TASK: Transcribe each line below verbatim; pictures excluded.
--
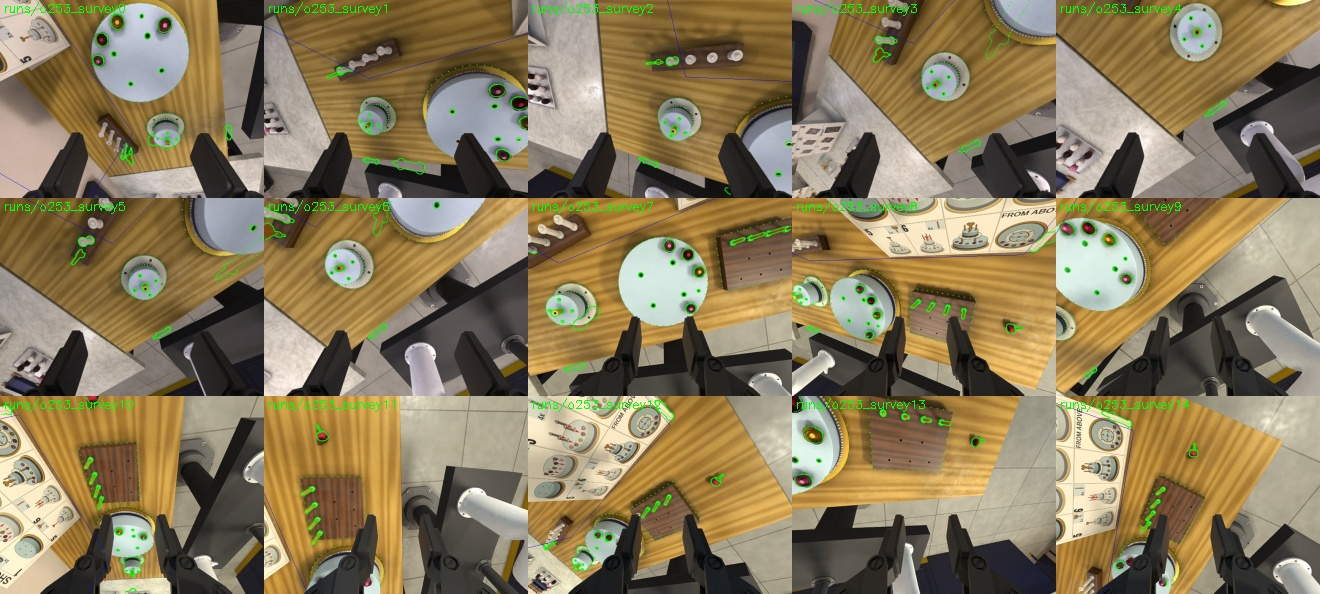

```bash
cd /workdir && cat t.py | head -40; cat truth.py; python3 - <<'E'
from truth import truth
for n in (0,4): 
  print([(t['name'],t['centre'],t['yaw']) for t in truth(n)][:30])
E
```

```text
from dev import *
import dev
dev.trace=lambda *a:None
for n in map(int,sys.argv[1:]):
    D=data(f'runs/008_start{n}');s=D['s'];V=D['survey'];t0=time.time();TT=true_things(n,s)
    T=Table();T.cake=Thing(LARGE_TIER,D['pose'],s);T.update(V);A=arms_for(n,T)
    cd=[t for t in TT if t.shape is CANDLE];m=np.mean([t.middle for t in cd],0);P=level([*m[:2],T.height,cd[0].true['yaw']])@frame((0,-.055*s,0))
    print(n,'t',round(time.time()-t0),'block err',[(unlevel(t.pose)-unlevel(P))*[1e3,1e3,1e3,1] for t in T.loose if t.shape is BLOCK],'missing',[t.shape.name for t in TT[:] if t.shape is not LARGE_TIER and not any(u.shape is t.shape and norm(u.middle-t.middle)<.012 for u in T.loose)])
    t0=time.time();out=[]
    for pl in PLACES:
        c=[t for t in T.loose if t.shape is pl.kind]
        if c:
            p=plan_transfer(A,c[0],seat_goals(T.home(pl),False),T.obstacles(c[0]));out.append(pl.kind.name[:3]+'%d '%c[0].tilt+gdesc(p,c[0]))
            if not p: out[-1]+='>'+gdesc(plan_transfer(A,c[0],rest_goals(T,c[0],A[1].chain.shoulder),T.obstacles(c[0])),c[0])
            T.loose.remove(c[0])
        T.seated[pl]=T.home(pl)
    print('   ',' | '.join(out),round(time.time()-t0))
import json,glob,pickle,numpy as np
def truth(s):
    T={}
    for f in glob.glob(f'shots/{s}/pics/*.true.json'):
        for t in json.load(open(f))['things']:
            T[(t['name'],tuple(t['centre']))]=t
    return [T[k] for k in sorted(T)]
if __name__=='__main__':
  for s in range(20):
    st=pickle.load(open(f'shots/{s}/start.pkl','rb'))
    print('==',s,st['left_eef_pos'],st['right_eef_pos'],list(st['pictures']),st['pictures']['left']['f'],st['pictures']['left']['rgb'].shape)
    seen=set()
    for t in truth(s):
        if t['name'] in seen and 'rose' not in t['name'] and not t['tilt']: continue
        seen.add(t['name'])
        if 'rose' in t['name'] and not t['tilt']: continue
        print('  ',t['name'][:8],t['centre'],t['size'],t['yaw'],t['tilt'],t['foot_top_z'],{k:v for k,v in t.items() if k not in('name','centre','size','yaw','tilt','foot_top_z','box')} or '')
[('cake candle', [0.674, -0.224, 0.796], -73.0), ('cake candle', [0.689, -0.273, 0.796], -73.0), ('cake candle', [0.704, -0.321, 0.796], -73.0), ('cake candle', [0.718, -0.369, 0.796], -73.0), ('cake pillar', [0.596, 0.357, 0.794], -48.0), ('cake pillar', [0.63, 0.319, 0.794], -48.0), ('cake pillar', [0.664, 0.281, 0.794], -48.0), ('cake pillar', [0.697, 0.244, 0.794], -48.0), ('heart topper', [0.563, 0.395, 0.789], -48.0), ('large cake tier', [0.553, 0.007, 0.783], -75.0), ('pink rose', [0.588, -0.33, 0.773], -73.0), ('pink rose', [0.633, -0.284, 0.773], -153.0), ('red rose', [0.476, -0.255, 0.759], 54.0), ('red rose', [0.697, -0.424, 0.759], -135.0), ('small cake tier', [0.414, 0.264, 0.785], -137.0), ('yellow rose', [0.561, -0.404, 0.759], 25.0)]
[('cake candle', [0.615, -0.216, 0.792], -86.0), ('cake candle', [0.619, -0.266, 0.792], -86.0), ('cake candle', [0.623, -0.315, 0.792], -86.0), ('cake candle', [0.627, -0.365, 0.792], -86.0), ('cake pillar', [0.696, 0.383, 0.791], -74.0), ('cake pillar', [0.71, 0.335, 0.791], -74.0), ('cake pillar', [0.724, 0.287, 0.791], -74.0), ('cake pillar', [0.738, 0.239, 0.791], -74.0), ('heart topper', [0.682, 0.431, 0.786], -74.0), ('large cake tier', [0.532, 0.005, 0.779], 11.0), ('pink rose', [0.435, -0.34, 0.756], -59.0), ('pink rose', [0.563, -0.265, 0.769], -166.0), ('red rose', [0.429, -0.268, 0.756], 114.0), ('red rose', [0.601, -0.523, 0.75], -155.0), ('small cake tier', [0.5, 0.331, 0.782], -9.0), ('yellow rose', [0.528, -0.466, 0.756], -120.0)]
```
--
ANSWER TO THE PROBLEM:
```bash
cd /workdir && cat t.py | head -40; cat truth.py; python3 - <<'E'
from truth import truth
for n in (0,4): 
  print([(t['name'],t['centre'],t['yaw']) for t in truth(n)][:30])
E
```

```text
from dev import *
import dev
dev.trace=lambda *a:None
for n in map(int,sys.argv[1:]):
    D=data(f'runs/008_start{n}');s=D['s'];V=D['survey'];t0=time.time();TT=true_things(n,s)
    T=Table();T.cake=Thing(LARGE_TIER,D['pose'],s);T.update(V);A=arms_for(n,T)
    cd=[t for t in TT if t.shape is CANDLE];m=np.mean([t.middle for t in cd],0);P=level([*m[:2],T.height,cd[0].true['yaw']])@frame((0,-.055*s,0))
    print(n,'t',round(time.time()-t0),'block err',[(unlevel(t.pose)-unlevel(P))*[1e3,1e3,1e3,1] for t in T.loose if t.shape is BLOCK],'missing',[t.shape.name for t in TT[:] if t.shape is not LARGE_TIER and not any(u.shape is t.shape and norm(u.middle-t.middle)<.012 for u in T.loose)])
    t0=time.time();out=[]
    for pl in PLACES:
        c=[t for t in T.loose if t.shape is pl.kind]
        if c:
            p=plan_transfer(A,c[0],seat_goals(T.home(pl),False),T.obstacles(c[0]));out.append(pl.kind.name[:3]+'%d '%c[0].tilt+gdesc(p,c[0]))
            if not p: out[-1]+='>'+gdesc(plan_transfer(A,c[0],rest_goals(T,c[0],A[1].chain.shoulder),T.obstacles(c[0])),c[0])
            T.loose.remove(c[0])
        T.seated[pl]=T.home(pl)
    print('   ',' | '.join(out),round(time.time()-t0))
import json,glob,pickle,numpy as np
def truth(s):
    T={}
    for f in glob.glob(f'shots/{s}/pics/*.true.json'):
        for t in json.load(open(f))['things']:
            T[(t['name'],tuple(t['centre']))]=t
    return [T[k] for k in sorted(T)]
if __name__=='__main__':
  for s in range(20):
    st=pickle.load(open(f'shots/{s}/start.pkl','rb'))
    print('==',s,st['left_eef_pos'],st['right_eef_pos'],list(st['pictures']),st['pictures']['left']['f'],st['pictures']['left']['rgb'].shape)
    seen=set()
    for t in truth(s):
        if t['name'] in seen and 'rose' not in t['name'] and not t['tilt']: continue
        seen.add(t['name'])
        if 'rose' in t['name'] and not t['tilt']: continue
        print('  ',t['name'][:8],t['centre'],t['size'],t['yaw'],t['tilt'],t['foot_top_z'],{k:v for k,v in t.items() if k not in('name','centre','size','yaw','tilt','foot_top_z','box')} or '')
[('cake candle', [0.674, -0.224, 0.796], -73.0), ('cake candle', [0.689, -0.273, 0.796], -73.0), ('cake candle', [0.704, -0.321, 0.796], -73.0), ('cake candle', [0.718, -0.369, 0.796], -73.0), ('cake pillar', [0.596, 0.357, 0.794], -48.0), ('cake pillar', [0.63, 0.319, 0.794], -48.0), ('cake pillar', [0.664, 0.281, 0.794], -48.0), ('cake pillar', [0.697, 0.244, 0.794], -48.0), ('heart topper', [0.563, 0.395, 0.789], -48.0), ('large cake tier', [0.553, 0.007, 0.783], -75.0), ('pink rose', [0.588, -0.33, 0.773], -73.0), ('pink rose', [0.633, -0.284, 0.773], -153.0), ('red rose', [0.476, -0.255, 0.759], 54.0), ('red rose', [0.697, -0.424, 0.759], -135.0), ('small cake tier', [0.414, 0.264, 0.785], -137.0), ('yellow rose', [0.561, -0.404, 0.759], 25.0)]
[('cake candle', [0.615, -0.216, 0.792], -86.0), ('cake candle', [0.619, -0.266, 0.792], -86.0), ('cake candle', [0.623, -0.315, 0.792], -86.0), ('cake candle', [0.627, -0.365, 0.792], -86.0), ('cake pillar', [0.696, 0.383, 0.791], -74.0), ('cake pillar', [0.71, 0.335, 0.791], -74.0), ('cake pillar', [0.724, 0.287, 0.791], -74.0), ('cake pillar', [0.738, 0.239, 0.791], -74.0), ('heart topper', [0.682, 0.431, 0.786], -74.0), ('large cake tier', [0.532, 0.005, 0.779], 11.0), ('pink rose', [0.435, -0.34, 0.756], -59.0), ('pink rose', [0.563, -0.265, 0.769], -166.0), ('red rose', [0.429, -0.268, 0.756], 114.0), ('red rose', [0.601, -0.523, 0.75], -155.0), ('small cake tier', [0.5, 0.331, 0.782], -9.0), ('yellow rose', [0.528, -0.466, 0.756], -120.0)]
```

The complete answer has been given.